As the US forges ahead with a cohesive AI regulatory strategy, the secured voluntary commitments from seven leading AI companies issued by the Biden Administration, together with the recent executive order, indicate the government relies on industry-specific insights and industries' willingness to effectively govern their own AI applications. On the other hand, it reflects the beginning of an whole-of-government approach to foster a uniform understanding and application of AI policies across various sectors.

Does the US government rely on companies to effectively govern their own AI applications?
Does the US government rely on companies to effectively govern their own AI applications? Image: Statista

This approach benefits from the granular knowledge that industry leaders provide, which is vital for the development of effective, sector-appropriate AI regulations. Meanwhile, it requires the National Institute of Standards and Technology to bolster this strategy by setting clear AI standards, promoting consistency across industries and requesting additional guidance developed to advance equity and civil rights.

The industry-specific approach is rooted in the legislative system in the US, which grants each industry the autonomy to propose regulatory laws and trusts experienced industry practitioners with possessing the most in-depth and thorough understanding of a particular sector. However, the downside of oligopolistic control by a few dominant players and a fragile foundation of good-faithed self-governance by industries need to be counter-balanced by proper government intervention.

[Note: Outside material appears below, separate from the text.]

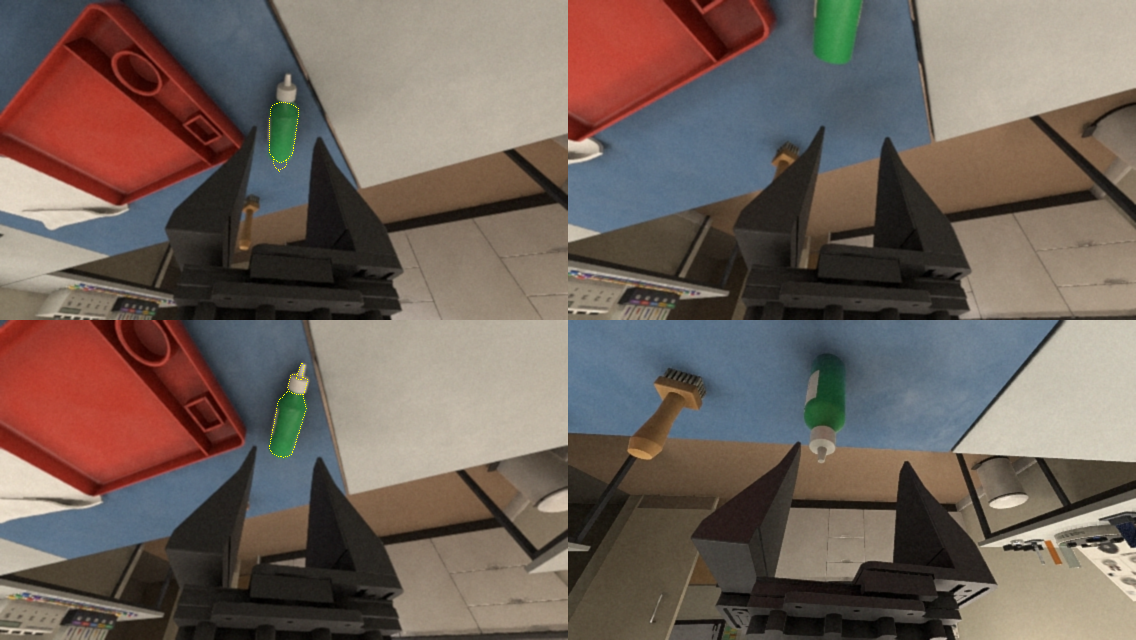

The EU’s GDPR-aligned strategy

The EU’s AI Act follows the framework established by its predecessor, the General Data Protection Regulation (GDPR). The Act proposes a comprehensive structure for AI regulation, spanning from defining requirements for high-risk AI systems to the establishment of a board.

It emphasizes user safety and fundamental rights, mandates transparency of AI systems and enforces strict post-market monitoring rules for AI providers. AI products are divided into distinct categories, with each being subject to different levels of regulatory requirements. Low-risk AI systems, like spam filters or game algorithms, may face minimal regulations to maintain innovation and usability; while high-risk applications, such as those in biometric identification and critical infrastructure, are bound by extensive obligations, including stringent risk management and user transparency requirements.

To implement the Act, the EU established a centralized regulatory body, namely the Committee on Artificial Intelligence. It is responsible for detailing the legal framework for AI, interpreting and enforcing the AI Act’s regulations and supervising high-risk AI systems to ensure uniform application across the union.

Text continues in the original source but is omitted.